The Marsh report cites improving work conditions as a significant factor that carriers should consider by “taking steps to ensure their corporate culture promotes a better work/life balance” for employees.
“For example, longer rest periods, more regular schedules and revisions in the number of hours they are required to fly annually could all have positive effects,” it suggests. The truth is that most pilots try to maximise the number of hours they fly to earn lucrative bonuses worth as much as 30 to 40 per cent of their salaries.
But there remains a big gap in expectations between airline managements and their pilots. From the airlines’ current management perspective – and even though there is a shortage of pilots – airlines are unlikely to want to encourage their pilots to spend less time in the air, the report insists.
Offering enhanced employee benefits is another tactic carriers can employ to distinguish themselves from the competition. “Given the unique challenges faced by pilots, most airlines recognise they need to provide specialised aviation employee benefits coverage, as opposed to some of the more generic employee benefit packages available,” the report says.

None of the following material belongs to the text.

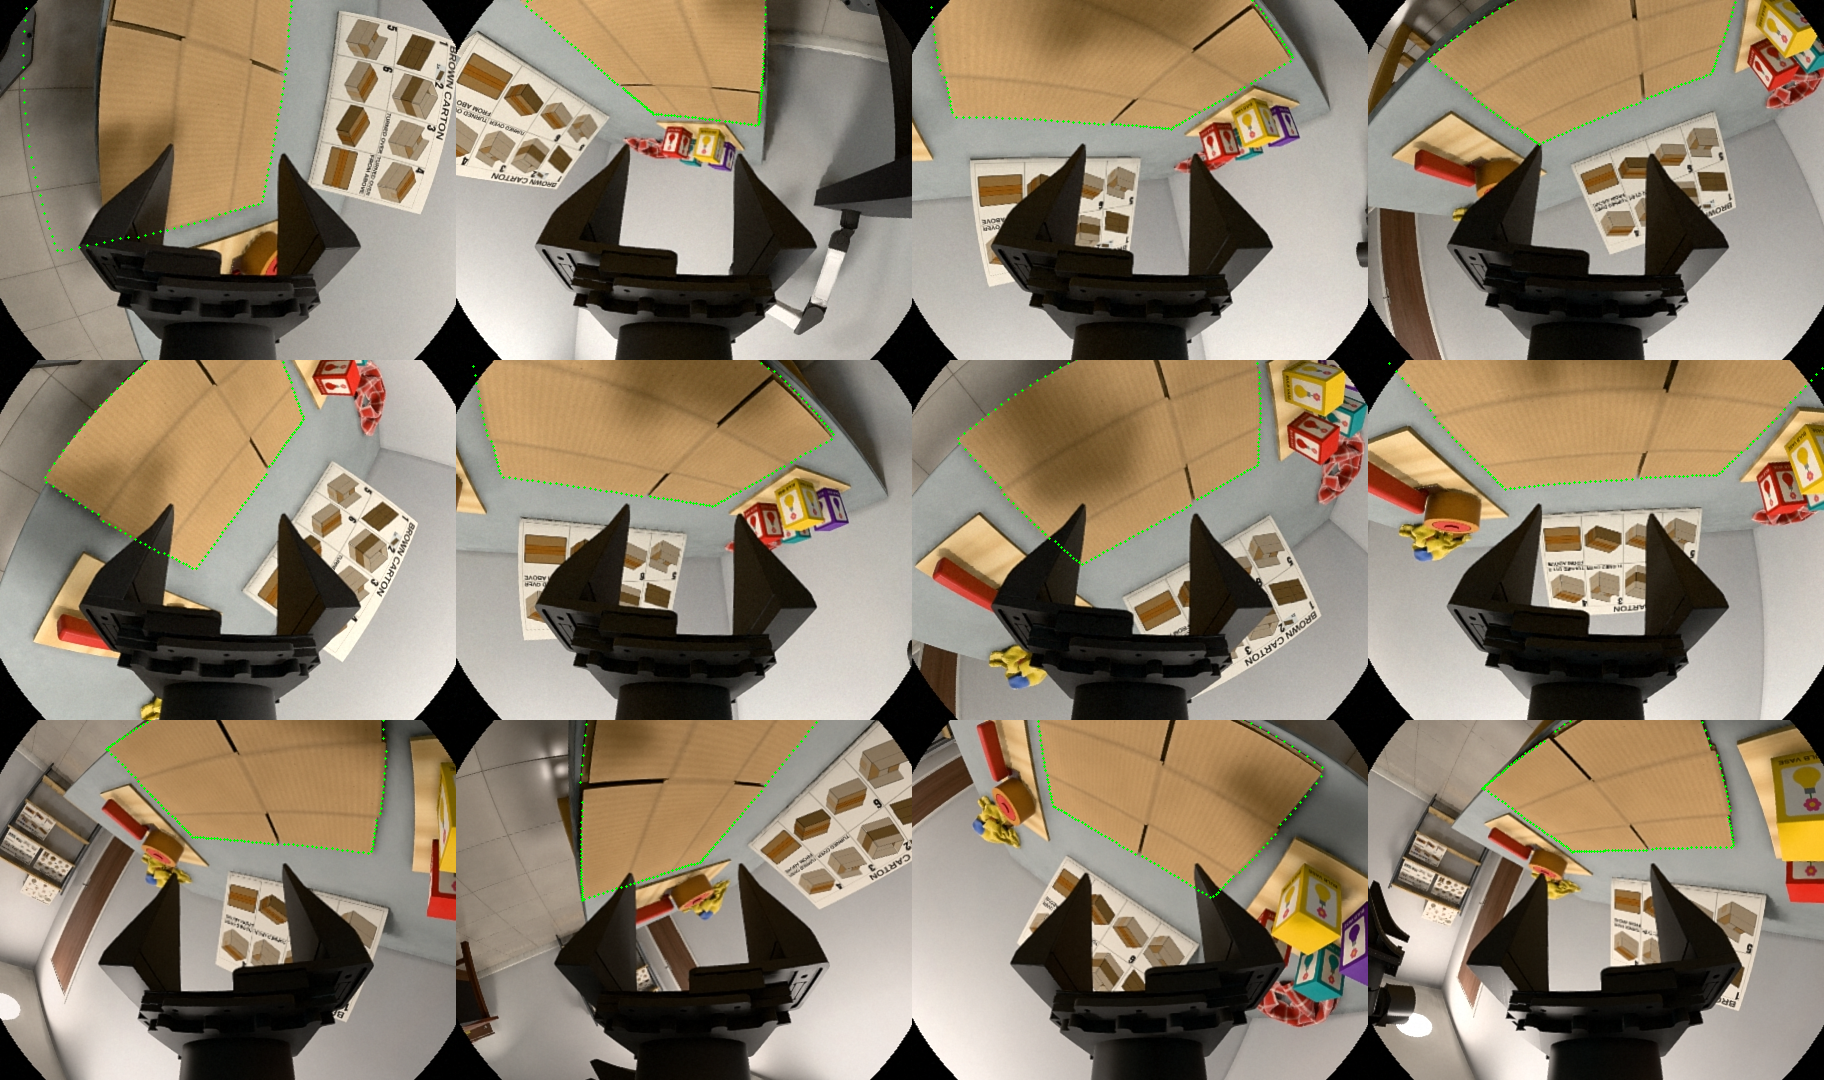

Such niche insurance coverage typically falls into four key areas: personal accident, term-life, emergency medical expense, and loss of licence.
The report concludes that as this race for the best flight-deck talent intensifies, airlines will be forced into re-thinking their people strategies. “Given [carriers] operate within an often harsh and volatile economic environment, airlines will need to explore a variety of creative approaches to attract and retain crew, beyond simply raising salaries – certainly one approach is to put in place an aviation employee benefits programme that distinguishes one airline from its competitors.”